Gallstone Disease: An Overview
by Marcus Jose B. Brillantes, MD, FPSGS, FPCS
This article starts below.
Gallstone disease is one of the most common gastrointestinal disorders of adult life. The incidence of gallstone formation increases with age and is seen more frequently in women than in men, at a ratio of 4:1.
Gallstones in history
The earliest known gallstone dates back to the twenty-first Egyptian Dynasty (1085-945 BC), having been discovered in the mummy of a priestess of Amen. This ancient specimen was unfortunately destroyed in the bombing of England during the second world war. Gallstones or cholelithiasis were first described in the 5th century by the Greek physician Alexander Trallianus, who wrote about stones within the bile ducts. Carl Langenbuch of Berlin was credited to have performed the first cholecystectomy or the surgical removal of the gallbladder in 1882.
Gallstones are formed from the constituents of bile. Bile is produced in the liver from cholesterol and is concentrated in the gallbladder. The three major components of bile are cholesterol, bile salts, and lecithin. Conditions that affect the relative concentrations of these components give rise to lithogenic or stone-forming bile. Bile containing excess cholesterol relative to bile salts and lecithin is predisposed to gallstone formation.
Symptoms of gallstones
Majority of individuals with gallstone disease are asymptomatic. Approximately 20 percent of patients with gallstones eventually develop symptoms, mostly biliary colic, or the right upper abdominal pain due to contraction of the gallbladder against a stone impacted in the cystic duct. A common complication of gallstone disease is acute cholecystitis, which is an inflammation of the gallbladder.
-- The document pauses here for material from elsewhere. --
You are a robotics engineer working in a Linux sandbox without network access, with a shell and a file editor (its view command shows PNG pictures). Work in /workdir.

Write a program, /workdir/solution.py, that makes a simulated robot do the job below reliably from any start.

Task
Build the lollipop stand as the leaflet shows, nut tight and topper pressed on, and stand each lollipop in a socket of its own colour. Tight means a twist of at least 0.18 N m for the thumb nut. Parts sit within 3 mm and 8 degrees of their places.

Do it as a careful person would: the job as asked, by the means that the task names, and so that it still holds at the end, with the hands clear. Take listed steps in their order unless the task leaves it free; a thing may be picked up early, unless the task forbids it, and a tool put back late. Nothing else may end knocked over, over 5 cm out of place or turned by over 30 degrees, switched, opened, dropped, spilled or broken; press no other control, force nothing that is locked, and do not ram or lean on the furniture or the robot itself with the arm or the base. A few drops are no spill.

Ultrasound of the gallbladder is the gold standard for the diagnosis of gallstone disease. It has the advantage of being safe, economical, non-invasive, and highly accurate.
Treatment of gallstones
Cholecystectomy should be performed in most patients with documented and symptomatic gallstone disease. The operative risk for open cholecystectomy is very low. Rapid popularization and widespread acceptance of laparoscopic cholecystectomy has relegated open cholecystectomy to those patients with complicated biliary pathology. The overall cost of laparoscopic cholecystectomy has gone down and is now comparable to that of open cholecystectomy. The main advantages of laparoscopic cholecystectomy are shorter hospital stay and faster resumption of work.